What is the bedrock of marriage?
I have been distressed during some blog comment interchanges the last couple of weeks. I finally decided to let it go, as people are entitled to their own view of things, but today the truth of my view hit me smack in the face again, and I feel I need to take one last stab at making my case.
Nineteen years ago I married a beautiful girl with a year and a half old child. We were very different, and she had never had a relationship with a guy she could trust, including her dad. That was transferred to me when we got married. The “year of hell” that you have heard Dan talk about was in MY life–I never intended for that to be generalized to other relationships. Our first year was not ALL hell, but if I had not committed beforehand to stick with it no matter what, I would have been out of there a hundred times, my wife perhaps a thousand. One of the complications beyond our own baggage that we brought into the relationship, was that she was pregnant most of the first year and had miscarriages and then was pregnant with Dan. I could continue to give you reasons why the first year was so difficult and painful, but what I want to make clear is that our difficulties did not mean we were not able to have a good marriage.
If Jackie and I had bailed out in our second year because we “weren’t compatible”, can you imagine how it would have effected Dan? We have an incredible marriage now, but we have been through things that may have driven most to divorce. We have GREAT affection for one another. We are best friends. We have a depth of relationship out of honesty that I have seen in few others. I don’t agree that we should have gotten divorced because we didn’t always feel loving towards each other.

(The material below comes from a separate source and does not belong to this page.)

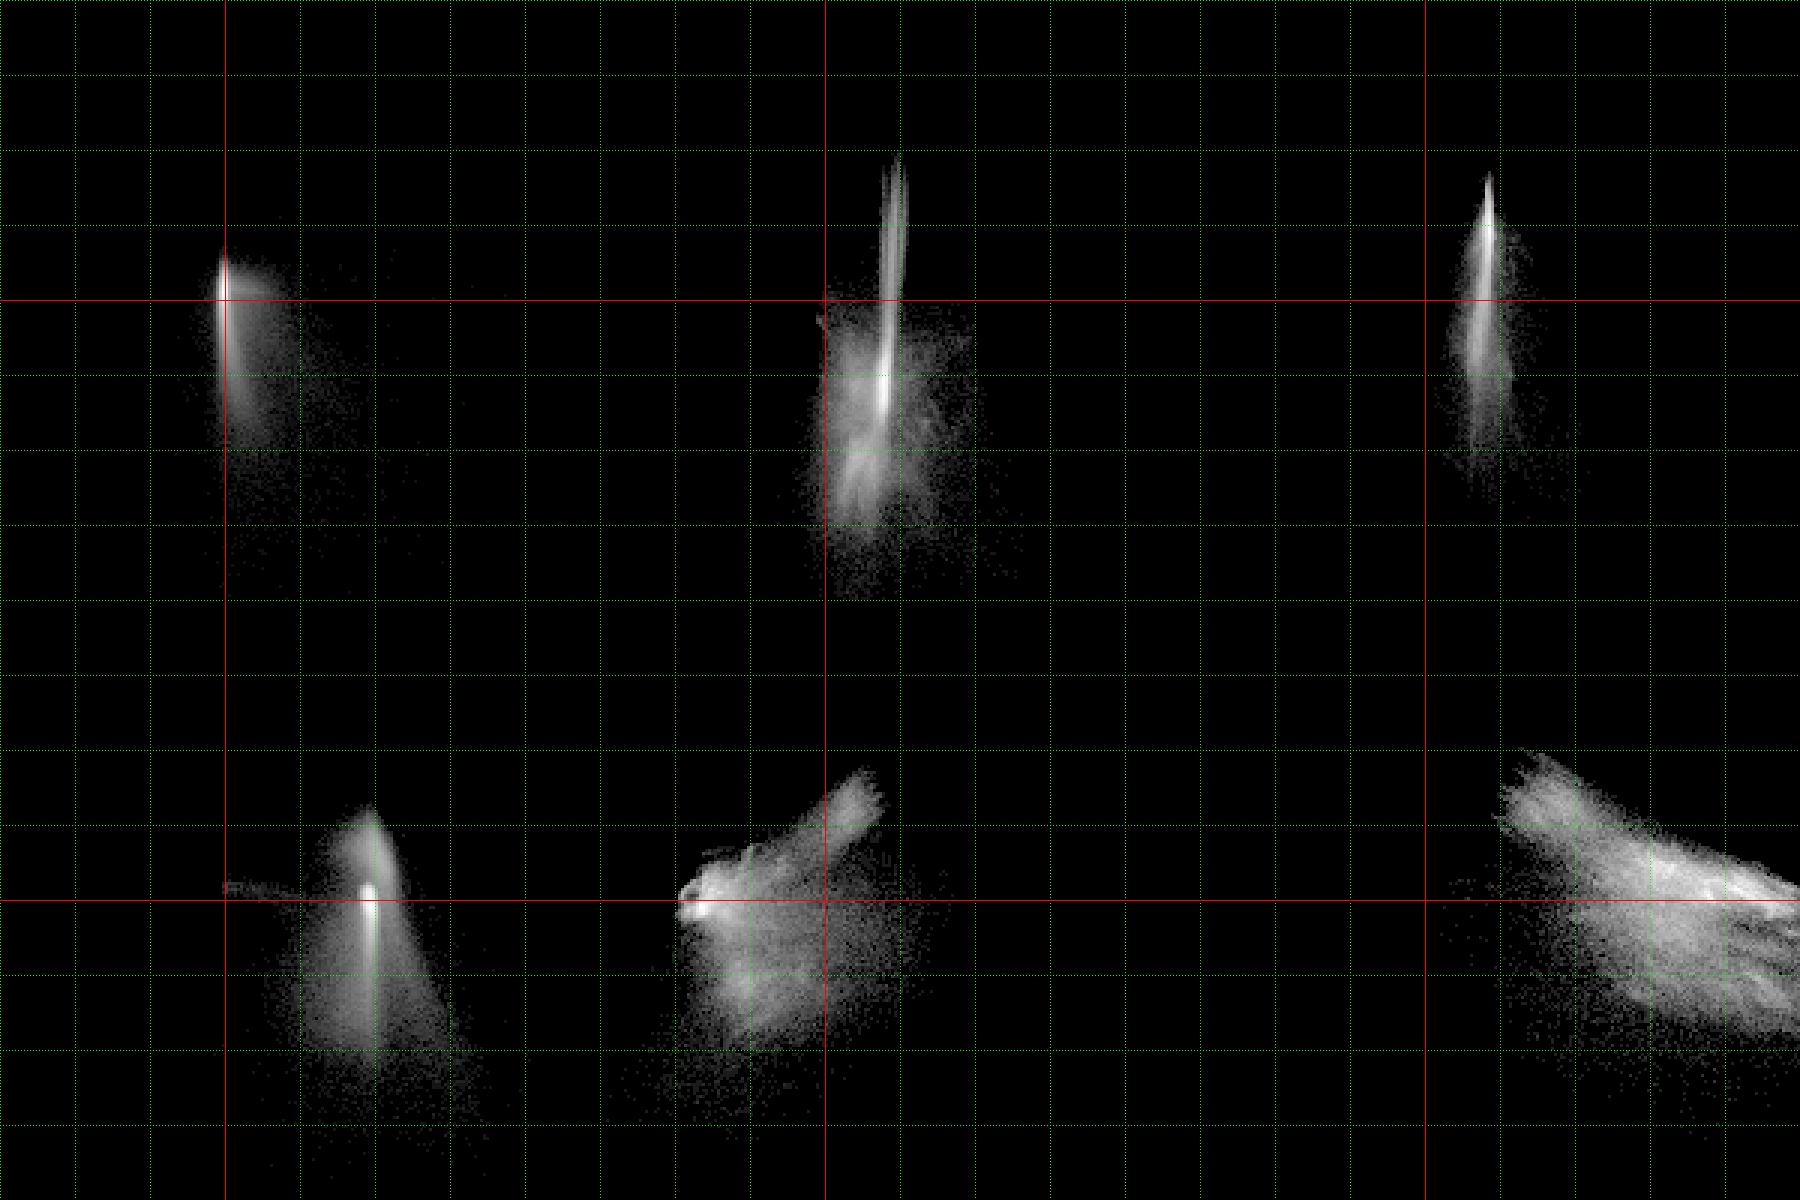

If your love is based on feelings and you wake up after 37 years and have no feelings for a few weeks, do you get divorced? If you’re “not in love” anymore, you might as well People say “We’re just not in love anymore”, as if it’s something they have no control over. It flew into their life, now many years later it flew out and is gone. In personal growth issues we say, “change your behavior and in time, your feelings will catch up”.
Love is a decision, commitment is a choice; this is the bedrock of marriage. Of course it’s more than that, but for a marriage to last, it can be no less.